The results suggest that developing new drugs to prevent or reverse DNA damage could provide a promising therapeutic approach to preventing liver cancer, particularly in people with MASH.

“There are some possibilities for how this could be exploited in a future treatment, but it will take more time and research to explore these ideas,” Karin said. “One hypothesis is that a high-fat diet might lead to an imbalance in the raw materials our cells use to build and repair DNA, and that we might use drugs or nutrichemicals to correct these imbalances. Another idea is to develop new antioxidants, much more effective and specific than those we currently have, and their use could help block or reverse the cellular stress that causes DNA damage in the first place.

In addition to opening up these new avenues for treating liver cancer, the study also offers new insights into the relationship between aging and cancer.

“We know that aging increases the risk of virtually all cancers and that aging is associated with cellular senescence, but this introduces a paradox since senescence is thought to protect against cancer,” Karin said. “This study helps reveal the underlying molecular biology that allows cells to re-enter the cell cycle after undergoing senescence, and we believe that similar mechanisms could act in a wide range of cancers. »

The findings also help directly quantify the detrimental effects of poor diet on cellular metabolism, which Karin says could be used to guide public health messaging related to fatty liver disease.

“A poor diet, based on fast food, can be as dangerous as cigarettes in the long term,” Karin said. “People need to understand that a poor diet does more than just alter a person’s aesthetic appearance. They can fundamentally change the way our cells function, down to their DNA.

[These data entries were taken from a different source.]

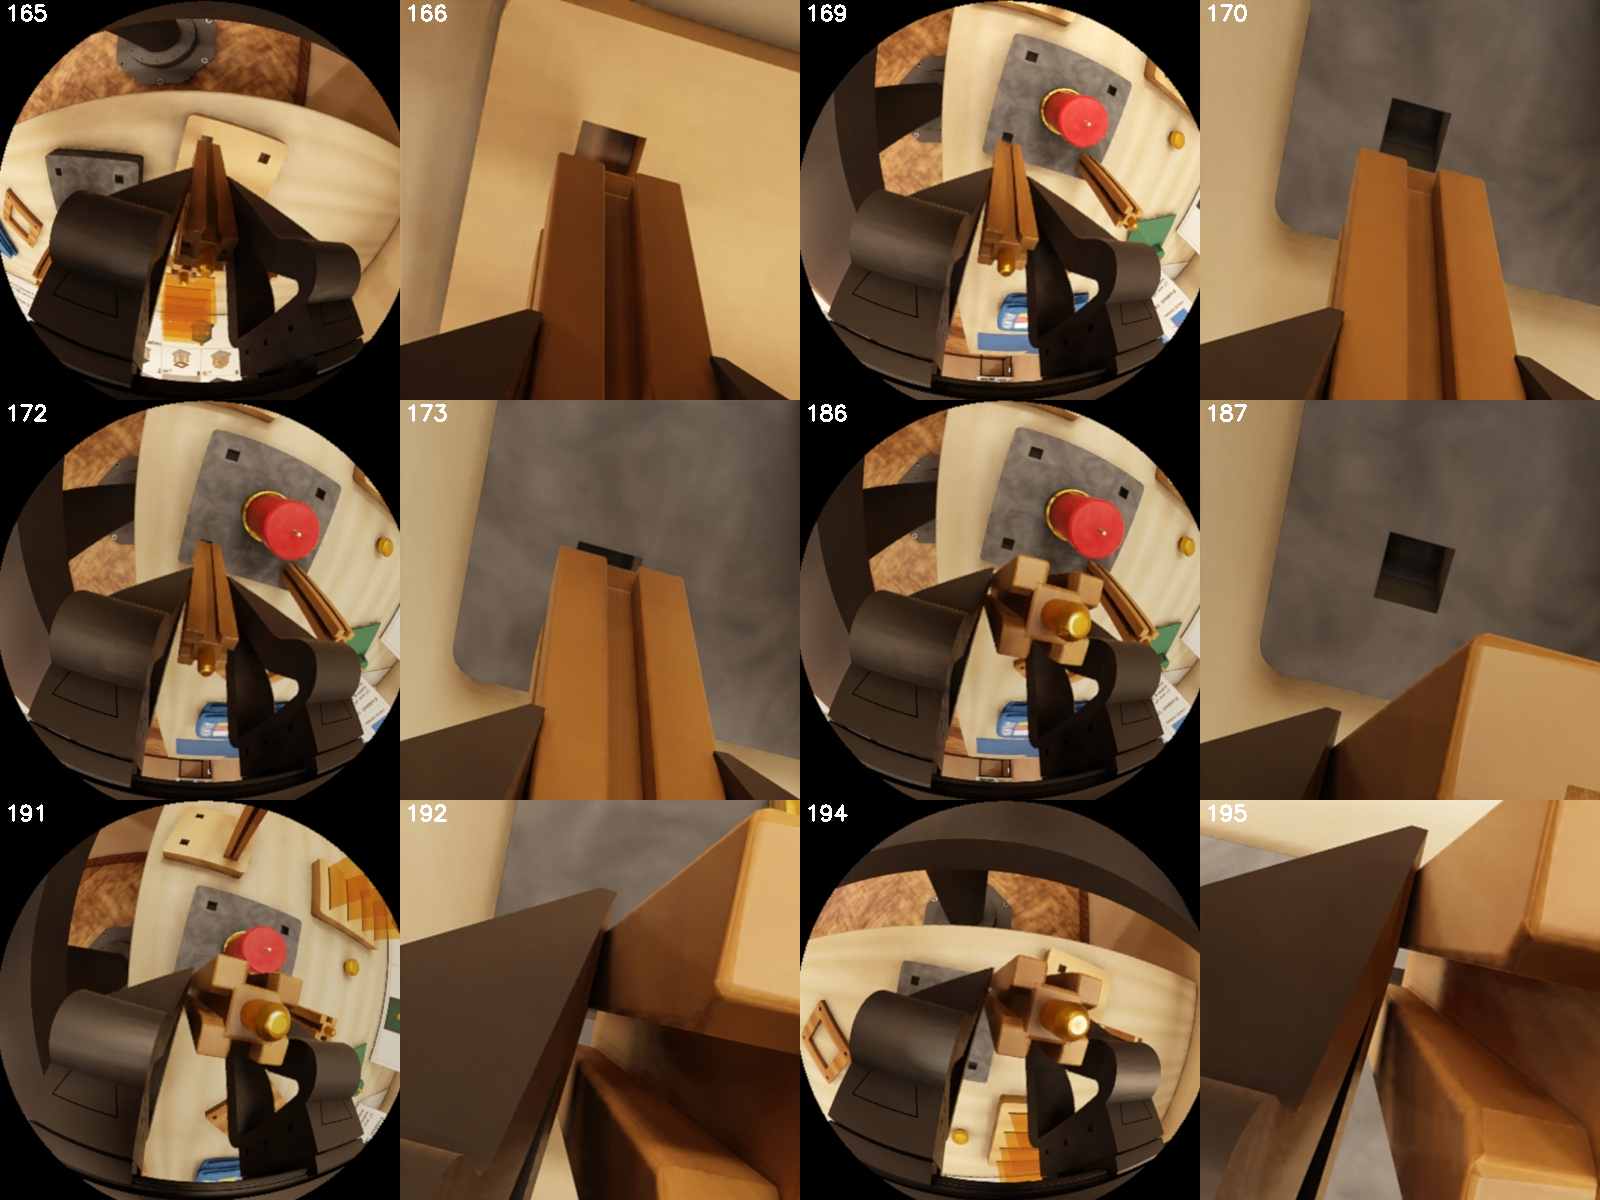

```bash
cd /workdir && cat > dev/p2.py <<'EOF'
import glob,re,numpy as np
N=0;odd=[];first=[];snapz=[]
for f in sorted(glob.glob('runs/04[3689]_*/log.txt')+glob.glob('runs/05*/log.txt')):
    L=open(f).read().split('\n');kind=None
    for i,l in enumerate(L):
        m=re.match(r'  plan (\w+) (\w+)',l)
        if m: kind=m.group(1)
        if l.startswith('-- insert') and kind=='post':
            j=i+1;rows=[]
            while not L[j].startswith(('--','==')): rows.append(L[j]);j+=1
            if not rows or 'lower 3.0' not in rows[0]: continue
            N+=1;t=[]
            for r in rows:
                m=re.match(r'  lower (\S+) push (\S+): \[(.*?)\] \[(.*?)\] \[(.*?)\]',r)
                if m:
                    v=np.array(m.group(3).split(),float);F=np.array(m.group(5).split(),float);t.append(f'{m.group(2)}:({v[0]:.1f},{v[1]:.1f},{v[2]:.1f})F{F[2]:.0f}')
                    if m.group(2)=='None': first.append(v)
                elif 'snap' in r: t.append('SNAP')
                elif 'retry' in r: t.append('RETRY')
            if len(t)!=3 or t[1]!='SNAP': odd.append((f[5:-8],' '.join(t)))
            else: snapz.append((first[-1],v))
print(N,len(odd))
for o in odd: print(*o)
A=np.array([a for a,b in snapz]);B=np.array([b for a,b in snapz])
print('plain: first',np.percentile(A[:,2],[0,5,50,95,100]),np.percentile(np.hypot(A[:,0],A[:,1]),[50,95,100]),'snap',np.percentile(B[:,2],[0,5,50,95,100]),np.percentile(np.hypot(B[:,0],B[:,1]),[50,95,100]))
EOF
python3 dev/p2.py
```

Reference: “FBP1 controls the progression of liver cancer from senescent MASH hepatocytes” by Li Gu, Yahui Zhu, Shuvro P. Nandi, Maiya Lee, Kosuke Watari, Breanna Bareng, Masafumi Ohira, Yuxiao Liu, Sadatsugu Sakane, Rodrigo Carlessi, Consuelo Sauceda, Debanjan Dhar, Souradipta Ganguly, Mojgan Hosseini, Marcos G. Teneche, Peter D. Adams, David J. Gonzalez, Tatiana Kisseleva, The Liver Cancer Collaborative, Janina EE Tirnitz-Parker, M. Celeste Simon, Ludmil B. Alexandrov and Michael Karin, December 32, 2024, Nature.
DOI: 10.1038/s41586-024-08317-9

Study co-authors include Li Gu, Yahui Zhu, Shuvro Nandi, Maiya Lee, Kosuke Watari, Breanna Bareng, Masafumi Ohira, Yuxiao Liu, Sadatsugu Sakane, Debanjan Dhar, Souradipta Ganguly, Mojgan Hosseini, Tatiana Kisseleva and Ludmil Alexandrov at UC. San Diego School of Medicine (Alexandrov is also a professor at the Jacobs School of Engineering at UC San Diego), Rodrigo Carlessi, The Liver Cancer Collaborative and Janina Tirnitz-Parker of the Curtin Health Innovation Research Institute, Consuelo Sauceda and David Gonzalez of the Skaggs School of Pharmacy and Pharmaceutical Sciences at UC San Diego, Marcos Teneche and Peter Adams at Sanford Burnham Prebys, and M. Celeste Simon at the Cancer Research Institute of the Abramson family. After completing their training at UC San Diego, Li Gu and Yahui Zhu completed one of the key experiments in their laboratory at West China Hospital in Chengdu, PRC.

This study was funded in part by the

” data-gt-translate-attributes=”({“attribute=”” tabindex=”0″ role=”link”>National Institutes of Health (grants R01DK120714, R01DK133448, R01CA234128, R01CA281784, P01CA281819, R01DK133448, R35CA220483, DK099205, (R01ES030993, R01ES032547, R01CA269919).